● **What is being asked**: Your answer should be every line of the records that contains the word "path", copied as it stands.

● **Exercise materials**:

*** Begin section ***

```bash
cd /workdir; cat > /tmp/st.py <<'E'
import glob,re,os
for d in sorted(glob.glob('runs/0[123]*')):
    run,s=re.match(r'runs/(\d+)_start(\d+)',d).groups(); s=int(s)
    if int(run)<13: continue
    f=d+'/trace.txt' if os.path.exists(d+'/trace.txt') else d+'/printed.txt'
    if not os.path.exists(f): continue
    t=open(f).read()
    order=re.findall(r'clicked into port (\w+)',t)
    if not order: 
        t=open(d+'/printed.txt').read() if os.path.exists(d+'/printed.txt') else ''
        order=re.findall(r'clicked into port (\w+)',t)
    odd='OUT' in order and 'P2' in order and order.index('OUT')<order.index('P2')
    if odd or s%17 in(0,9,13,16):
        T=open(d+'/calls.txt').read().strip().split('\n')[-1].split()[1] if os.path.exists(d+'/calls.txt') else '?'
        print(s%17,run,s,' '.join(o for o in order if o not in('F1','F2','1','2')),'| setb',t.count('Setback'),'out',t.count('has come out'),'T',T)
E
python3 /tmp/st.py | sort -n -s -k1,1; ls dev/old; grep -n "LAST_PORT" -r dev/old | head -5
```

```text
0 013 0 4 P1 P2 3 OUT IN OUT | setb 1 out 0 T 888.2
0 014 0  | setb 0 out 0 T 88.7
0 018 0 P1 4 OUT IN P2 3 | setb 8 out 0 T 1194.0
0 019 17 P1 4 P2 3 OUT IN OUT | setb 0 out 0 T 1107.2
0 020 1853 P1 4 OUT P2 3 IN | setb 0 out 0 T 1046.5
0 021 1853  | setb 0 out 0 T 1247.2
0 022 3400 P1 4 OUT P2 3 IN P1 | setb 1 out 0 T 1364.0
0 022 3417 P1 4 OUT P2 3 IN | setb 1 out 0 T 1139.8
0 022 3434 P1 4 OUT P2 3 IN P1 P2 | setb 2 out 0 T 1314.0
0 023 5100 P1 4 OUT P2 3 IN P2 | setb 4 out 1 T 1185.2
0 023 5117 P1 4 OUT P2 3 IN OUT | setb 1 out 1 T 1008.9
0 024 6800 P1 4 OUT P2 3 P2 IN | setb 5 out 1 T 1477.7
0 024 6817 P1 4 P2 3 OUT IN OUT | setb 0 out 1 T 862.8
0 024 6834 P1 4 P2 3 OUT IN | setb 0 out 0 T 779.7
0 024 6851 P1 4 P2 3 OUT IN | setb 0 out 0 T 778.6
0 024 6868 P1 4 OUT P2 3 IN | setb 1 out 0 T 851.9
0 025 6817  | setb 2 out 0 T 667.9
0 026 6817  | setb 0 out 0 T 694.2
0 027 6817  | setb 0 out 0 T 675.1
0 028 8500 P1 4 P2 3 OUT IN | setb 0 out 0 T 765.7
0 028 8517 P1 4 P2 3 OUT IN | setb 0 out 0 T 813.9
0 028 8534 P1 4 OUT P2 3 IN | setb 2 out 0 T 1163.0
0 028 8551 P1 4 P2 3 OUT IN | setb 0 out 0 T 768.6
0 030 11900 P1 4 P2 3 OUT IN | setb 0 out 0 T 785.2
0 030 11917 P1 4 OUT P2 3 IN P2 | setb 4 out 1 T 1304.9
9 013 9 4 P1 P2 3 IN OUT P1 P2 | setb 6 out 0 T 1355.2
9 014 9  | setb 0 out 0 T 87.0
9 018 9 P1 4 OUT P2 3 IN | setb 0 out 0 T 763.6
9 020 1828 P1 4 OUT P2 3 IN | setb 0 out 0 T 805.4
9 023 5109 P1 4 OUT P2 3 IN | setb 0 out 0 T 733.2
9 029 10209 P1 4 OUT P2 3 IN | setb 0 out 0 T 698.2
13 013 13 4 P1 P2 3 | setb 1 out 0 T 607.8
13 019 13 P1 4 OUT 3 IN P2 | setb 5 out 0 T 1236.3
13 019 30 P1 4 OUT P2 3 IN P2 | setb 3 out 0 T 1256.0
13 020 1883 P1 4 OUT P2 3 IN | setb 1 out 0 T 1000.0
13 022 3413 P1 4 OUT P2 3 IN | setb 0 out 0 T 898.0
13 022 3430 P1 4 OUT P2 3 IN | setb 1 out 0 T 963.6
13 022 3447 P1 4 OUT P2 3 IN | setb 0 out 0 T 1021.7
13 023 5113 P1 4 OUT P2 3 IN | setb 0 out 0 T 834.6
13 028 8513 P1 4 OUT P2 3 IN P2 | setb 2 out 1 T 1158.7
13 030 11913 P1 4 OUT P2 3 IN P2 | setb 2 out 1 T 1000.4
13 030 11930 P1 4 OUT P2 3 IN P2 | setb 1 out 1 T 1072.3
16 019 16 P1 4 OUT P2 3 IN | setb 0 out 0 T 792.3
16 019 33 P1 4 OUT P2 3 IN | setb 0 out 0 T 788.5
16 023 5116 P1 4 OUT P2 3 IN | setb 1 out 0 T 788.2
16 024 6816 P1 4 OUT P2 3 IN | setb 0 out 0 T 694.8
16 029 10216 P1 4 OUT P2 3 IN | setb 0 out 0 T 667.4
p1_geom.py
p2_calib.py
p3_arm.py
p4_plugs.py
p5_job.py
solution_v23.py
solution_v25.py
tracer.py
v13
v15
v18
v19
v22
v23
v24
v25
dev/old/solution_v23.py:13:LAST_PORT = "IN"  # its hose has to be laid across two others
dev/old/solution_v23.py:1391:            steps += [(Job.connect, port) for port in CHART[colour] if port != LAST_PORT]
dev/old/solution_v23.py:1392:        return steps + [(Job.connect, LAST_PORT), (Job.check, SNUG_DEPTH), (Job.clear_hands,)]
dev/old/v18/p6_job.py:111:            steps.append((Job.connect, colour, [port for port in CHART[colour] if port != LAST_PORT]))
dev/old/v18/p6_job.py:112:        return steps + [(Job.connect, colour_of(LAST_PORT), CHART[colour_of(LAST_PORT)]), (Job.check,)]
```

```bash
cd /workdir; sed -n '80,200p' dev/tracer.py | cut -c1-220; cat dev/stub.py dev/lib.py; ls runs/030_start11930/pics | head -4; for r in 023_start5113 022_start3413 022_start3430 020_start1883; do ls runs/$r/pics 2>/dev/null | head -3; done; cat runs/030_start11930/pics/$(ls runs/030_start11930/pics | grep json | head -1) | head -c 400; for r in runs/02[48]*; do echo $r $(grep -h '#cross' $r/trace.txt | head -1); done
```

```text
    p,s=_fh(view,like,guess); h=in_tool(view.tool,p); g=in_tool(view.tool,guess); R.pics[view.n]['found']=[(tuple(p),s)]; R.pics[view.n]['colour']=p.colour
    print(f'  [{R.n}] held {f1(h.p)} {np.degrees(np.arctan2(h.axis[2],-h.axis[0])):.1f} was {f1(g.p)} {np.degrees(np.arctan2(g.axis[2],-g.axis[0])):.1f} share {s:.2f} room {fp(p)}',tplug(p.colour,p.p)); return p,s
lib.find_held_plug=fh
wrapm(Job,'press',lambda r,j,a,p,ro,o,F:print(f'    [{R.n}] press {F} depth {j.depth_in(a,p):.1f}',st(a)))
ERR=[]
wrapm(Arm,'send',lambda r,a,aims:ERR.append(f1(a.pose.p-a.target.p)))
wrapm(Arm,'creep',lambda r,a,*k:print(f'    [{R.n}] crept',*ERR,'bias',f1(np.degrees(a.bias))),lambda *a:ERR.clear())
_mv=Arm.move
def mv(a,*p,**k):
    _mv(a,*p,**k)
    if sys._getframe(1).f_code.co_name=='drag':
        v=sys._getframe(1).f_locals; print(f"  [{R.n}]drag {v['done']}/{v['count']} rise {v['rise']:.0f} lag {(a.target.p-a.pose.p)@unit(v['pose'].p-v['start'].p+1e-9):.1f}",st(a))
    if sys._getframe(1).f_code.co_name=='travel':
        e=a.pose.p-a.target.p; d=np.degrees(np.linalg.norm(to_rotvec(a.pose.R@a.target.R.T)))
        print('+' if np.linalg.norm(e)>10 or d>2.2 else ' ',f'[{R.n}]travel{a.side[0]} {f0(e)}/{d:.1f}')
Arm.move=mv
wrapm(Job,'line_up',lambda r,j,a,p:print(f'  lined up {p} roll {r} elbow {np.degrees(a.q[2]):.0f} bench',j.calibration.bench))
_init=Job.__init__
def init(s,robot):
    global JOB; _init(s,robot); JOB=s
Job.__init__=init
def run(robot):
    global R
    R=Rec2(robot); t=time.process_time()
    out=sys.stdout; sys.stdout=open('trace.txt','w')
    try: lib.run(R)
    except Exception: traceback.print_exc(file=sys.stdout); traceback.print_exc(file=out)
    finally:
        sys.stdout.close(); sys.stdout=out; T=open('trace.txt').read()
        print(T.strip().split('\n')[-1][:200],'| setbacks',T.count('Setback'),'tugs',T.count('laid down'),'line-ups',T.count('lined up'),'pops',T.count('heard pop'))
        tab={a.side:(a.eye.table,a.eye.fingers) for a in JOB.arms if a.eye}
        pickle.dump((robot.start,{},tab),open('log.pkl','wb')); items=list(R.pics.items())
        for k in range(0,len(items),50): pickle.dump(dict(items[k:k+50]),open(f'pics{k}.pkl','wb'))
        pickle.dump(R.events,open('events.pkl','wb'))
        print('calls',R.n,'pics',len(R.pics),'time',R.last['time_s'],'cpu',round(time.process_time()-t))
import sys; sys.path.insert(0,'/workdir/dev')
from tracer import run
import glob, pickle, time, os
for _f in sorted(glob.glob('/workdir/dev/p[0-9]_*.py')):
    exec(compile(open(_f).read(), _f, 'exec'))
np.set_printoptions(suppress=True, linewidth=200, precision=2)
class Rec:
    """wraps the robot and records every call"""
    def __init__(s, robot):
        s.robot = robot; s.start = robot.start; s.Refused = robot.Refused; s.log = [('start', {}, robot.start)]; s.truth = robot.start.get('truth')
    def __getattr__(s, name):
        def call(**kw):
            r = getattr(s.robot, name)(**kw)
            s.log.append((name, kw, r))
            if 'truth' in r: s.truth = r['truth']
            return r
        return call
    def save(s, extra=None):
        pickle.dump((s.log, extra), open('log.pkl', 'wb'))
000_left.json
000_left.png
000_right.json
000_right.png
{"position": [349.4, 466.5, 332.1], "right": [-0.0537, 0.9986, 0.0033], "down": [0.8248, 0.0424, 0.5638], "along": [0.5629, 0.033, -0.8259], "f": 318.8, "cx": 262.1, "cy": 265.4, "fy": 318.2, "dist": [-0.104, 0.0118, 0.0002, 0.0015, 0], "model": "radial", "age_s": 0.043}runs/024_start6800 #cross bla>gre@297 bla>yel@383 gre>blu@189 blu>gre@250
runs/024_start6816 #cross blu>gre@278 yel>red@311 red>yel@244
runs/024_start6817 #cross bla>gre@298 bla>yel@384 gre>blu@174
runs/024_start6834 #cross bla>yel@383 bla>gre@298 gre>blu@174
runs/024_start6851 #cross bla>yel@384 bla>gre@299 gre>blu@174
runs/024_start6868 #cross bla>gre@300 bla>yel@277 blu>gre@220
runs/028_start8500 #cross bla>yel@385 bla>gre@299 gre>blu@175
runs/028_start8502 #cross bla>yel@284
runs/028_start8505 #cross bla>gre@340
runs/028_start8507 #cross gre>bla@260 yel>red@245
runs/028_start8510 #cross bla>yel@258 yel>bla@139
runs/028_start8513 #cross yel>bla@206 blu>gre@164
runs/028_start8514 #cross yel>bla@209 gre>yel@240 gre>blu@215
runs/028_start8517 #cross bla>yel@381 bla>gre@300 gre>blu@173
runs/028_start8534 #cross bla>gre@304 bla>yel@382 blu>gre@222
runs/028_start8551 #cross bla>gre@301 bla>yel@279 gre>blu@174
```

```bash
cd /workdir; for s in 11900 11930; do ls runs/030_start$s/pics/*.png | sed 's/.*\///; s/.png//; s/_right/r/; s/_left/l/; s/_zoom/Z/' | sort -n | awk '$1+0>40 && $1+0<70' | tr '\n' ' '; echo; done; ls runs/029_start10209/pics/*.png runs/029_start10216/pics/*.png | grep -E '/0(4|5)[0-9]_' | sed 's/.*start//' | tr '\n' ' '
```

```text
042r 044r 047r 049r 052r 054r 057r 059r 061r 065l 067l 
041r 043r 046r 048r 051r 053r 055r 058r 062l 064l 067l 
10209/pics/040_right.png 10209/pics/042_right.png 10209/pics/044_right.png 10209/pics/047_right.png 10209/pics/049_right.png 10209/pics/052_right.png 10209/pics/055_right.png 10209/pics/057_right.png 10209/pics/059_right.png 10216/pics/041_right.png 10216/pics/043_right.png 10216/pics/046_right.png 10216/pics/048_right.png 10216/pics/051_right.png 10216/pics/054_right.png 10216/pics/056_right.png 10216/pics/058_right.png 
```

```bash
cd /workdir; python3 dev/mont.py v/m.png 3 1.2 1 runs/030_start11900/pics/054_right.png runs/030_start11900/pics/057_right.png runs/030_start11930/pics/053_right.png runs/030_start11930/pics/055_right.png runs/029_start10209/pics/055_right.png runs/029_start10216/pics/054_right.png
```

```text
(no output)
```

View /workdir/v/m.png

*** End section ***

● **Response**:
    f=d+'/trace.txt' if os.path.exists(d+'/trace.txt') else d+'/printed.txt'
    if not os.path.exists(f): continue
        t=open(d+'/printed.txt').read() if os.path.exists(d+'/printed.txt') else ''
        T=open(d+'/calls.txt').read().strip().split('\n')[-1].split()[1] if os.path.exists(d+'/calls.txt') else '?'
import sys; sys.path.insert(0,'/workdir/dev')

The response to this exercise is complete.